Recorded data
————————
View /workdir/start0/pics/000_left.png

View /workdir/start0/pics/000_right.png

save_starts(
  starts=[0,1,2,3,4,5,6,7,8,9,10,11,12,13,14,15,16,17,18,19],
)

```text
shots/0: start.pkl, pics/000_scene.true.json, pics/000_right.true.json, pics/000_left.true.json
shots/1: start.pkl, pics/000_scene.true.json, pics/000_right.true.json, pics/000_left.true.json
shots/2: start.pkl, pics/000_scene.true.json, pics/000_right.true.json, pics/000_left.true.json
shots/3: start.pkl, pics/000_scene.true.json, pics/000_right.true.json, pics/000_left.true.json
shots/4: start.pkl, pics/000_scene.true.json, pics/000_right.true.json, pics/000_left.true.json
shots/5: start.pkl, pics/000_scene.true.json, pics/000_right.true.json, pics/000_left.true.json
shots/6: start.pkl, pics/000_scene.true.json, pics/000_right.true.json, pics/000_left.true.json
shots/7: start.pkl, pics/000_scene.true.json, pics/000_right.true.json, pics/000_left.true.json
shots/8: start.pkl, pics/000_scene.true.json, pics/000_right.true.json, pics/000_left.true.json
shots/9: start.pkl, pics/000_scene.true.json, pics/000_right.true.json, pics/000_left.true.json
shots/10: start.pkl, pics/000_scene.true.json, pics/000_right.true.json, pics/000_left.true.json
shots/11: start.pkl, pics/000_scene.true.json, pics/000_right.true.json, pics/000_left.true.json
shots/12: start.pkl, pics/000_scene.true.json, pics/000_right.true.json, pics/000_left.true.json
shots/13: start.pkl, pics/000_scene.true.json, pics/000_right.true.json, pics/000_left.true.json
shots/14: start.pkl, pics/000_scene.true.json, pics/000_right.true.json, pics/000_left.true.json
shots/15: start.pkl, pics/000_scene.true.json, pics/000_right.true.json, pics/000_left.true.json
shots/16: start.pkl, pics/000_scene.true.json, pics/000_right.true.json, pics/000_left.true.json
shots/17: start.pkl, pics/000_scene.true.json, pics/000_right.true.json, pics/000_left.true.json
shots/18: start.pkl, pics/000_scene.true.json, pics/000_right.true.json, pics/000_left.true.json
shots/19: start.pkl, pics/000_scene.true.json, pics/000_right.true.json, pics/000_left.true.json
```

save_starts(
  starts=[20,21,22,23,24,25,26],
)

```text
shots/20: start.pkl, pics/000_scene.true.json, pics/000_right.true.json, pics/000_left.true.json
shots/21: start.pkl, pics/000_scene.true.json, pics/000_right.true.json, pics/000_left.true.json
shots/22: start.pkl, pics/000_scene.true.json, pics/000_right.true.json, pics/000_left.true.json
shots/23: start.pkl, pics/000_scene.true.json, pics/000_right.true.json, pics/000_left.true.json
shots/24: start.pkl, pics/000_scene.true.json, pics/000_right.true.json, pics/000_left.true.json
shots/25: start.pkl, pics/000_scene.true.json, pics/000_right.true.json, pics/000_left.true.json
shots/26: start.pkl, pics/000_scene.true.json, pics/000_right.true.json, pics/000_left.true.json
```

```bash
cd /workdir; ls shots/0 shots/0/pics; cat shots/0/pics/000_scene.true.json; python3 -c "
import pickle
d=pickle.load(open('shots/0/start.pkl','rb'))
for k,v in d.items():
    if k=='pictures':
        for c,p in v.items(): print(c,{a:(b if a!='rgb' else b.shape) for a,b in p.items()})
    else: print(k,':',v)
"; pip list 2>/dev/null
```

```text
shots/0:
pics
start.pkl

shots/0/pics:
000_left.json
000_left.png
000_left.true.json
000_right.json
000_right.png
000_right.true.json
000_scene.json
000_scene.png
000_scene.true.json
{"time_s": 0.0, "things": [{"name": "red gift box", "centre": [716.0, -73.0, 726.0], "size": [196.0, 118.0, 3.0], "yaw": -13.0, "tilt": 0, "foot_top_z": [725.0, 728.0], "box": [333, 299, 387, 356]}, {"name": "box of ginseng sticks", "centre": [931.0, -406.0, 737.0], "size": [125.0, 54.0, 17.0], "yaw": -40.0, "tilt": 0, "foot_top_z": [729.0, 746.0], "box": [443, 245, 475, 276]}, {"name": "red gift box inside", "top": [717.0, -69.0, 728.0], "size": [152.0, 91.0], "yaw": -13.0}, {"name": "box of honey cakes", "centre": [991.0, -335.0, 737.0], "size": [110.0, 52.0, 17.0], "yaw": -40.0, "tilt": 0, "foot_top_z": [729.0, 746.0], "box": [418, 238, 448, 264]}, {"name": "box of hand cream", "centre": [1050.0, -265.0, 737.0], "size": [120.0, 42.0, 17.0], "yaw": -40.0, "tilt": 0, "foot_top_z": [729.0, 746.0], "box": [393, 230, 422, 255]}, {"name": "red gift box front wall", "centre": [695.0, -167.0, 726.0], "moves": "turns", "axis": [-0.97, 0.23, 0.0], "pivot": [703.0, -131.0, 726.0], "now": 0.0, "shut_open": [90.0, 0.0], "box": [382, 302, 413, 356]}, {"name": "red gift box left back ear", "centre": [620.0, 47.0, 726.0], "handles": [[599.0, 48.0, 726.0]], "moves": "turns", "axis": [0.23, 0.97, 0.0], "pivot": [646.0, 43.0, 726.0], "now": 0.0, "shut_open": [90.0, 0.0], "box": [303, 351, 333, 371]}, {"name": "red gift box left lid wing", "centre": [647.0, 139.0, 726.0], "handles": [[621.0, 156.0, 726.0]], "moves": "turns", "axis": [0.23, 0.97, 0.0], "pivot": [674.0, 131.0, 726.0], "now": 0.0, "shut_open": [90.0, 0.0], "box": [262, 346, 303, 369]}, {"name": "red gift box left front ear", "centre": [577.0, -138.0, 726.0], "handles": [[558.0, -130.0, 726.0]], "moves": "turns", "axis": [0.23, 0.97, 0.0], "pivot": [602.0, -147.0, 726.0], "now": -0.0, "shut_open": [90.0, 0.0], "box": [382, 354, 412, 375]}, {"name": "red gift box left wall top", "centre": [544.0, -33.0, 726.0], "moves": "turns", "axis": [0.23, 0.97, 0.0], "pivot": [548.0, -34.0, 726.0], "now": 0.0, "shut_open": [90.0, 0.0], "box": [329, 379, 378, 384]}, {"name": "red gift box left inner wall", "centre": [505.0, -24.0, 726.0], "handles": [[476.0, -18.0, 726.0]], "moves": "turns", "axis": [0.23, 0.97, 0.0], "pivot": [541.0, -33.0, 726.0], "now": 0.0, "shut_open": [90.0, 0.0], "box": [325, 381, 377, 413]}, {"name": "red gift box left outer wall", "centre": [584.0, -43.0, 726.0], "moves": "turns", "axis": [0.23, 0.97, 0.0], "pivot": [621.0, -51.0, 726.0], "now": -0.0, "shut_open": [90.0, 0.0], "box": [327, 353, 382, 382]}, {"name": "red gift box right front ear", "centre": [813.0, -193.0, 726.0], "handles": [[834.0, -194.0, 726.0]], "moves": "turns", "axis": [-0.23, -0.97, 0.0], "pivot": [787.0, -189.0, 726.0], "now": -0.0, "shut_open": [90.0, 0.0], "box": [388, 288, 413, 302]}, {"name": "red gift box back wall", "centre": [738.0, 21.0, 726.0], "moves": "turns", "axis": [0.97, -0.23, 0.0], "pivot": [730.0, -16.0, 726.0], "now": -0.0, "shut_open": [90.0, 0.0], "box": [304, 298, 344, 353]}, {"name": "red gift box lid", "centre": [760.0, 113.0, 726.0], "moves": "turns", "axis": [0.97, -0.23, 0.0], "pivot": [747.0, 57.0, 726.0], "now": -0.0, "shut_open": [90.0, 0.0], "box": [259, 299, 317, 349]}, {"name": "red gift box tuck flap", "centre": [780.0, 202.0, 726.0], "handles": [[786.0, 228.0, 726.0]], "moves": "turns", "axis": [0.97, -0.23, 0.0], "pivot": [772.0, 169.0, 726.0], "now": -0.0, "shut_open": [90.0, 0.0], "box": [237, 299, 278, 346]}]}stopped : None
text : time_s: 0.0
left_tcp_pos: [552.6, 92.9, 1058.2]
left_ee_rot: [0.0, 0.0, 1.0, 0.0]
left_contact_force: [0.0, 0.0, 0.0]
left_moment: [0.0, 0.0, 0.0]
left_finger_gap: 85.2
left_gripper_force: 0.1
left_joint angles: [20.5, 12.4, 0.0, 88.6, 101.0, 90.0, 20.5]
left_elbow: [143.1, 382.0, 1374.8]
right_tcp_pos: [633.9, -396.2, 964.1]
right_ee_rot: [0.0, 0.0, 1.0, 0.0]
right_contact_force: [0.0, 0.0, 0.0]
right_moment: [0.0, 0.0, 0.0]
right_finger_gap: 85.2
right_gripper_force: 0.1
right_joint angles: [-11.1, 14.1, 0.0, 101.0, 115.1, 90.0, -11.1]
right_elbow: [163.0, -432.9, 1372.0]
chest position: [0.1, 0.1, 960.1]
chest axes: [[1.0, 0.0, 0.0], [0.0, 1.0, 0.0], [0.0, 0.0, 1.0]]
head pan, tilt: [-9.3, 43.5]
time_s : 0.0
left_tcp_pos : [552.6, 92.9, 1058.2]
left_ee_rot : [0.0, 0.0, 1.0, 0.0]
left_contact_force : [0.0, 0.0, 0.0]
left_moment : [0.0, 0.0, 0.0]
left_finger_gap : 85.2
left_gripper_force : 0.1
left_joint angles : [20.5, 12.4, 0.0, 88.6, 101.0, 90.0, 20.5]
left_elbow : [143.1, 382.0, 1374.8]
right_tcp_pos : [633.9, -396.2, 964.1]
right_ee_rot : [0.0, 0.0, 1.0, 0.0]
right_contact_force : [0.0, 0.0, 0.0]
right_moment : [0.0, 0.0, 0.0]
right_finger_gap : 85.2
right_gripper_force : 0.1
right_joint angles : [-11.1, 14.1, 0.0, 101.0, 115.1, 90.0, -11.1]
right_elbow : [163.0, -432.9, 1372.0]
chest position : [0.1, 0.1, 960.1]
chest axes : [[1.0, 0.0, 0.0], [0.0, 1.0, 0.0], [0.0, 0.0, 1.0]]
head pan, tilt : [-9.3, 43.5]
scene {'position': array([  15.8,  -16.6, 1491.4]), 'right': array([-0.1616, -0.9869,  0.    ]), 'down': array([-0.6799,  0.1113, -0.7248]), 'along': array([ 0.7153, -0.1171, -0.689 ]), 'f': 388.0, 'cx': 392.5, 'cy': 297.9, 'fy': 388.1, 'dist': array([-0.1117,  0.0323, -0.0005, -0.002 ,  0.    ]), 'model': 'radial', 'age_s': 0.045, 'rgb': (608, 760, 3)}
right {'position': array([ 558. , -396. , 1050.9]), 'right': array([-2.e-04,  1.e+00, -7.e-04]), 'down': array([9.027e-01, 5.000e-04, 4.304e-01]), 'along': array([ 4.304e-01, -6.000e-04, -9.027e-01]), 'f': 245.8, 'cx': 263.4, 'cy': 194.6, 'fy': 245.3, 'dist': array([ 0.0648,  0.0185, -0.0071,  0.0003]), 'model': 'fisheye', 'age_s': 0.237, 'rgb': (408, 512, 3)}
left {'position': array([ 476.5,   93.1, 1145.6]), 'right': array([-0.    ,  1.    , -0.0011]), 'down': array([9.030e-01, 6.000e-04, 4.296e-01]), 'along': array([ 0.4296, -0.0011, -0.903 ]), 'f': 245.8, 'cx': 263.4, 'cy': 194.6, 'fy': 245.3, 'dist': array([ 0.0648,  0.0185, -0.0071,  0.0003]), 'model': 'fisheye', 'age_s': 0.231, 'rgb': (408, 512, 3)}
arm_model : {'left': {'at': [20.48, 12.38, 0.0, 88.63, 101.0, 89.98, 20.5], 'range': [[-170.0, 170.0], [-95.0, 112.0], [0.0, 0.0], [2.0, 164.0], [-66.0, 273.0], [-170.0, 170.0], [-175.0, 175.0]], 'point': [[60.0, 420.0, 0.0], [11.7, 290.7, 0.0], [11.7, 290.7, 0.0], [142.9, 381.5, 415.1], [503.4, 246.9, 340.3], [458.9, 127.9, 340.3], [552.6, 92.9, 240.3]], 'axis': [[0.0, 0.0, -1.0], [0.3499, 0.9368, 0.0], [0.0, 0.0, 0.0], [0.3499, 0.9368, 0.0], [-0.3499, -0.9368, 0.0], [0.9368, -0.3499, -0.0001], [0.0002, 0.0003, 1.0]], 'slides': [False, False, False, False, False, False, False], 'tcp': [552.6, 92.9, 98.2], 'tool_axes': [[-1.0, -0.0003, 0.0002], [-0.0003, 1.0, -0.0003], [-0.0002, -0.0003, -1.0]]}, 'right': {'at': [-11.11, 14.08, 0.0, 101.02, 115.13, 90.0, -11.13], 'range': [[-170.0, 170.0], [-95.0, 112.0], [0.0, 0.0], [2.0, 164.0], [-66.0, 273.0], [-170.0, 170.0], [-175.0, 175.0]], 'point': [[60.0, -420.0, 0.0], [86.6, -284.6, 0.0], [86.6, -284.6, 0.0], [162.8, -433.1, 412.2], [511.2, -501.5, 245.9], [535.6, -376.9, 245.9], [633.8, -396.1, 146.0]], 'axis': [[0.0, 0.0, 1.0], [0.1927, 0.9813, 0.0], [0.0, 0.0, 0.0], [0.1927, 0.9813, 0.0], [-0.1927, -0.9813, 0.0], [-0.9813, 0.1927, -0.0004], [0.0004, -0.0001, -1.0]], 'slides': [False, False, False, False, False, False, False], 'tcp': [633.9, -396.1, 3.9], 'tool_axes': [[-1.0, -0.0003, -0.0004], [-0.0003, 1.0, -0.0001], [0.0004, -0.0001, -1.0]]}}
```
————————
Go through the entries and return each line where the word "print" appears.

        for c,p in v.items(): print(c,{a:(b if a!='rgb' else b.shape) for a,b in p.items()})
    else: print(k,':',v)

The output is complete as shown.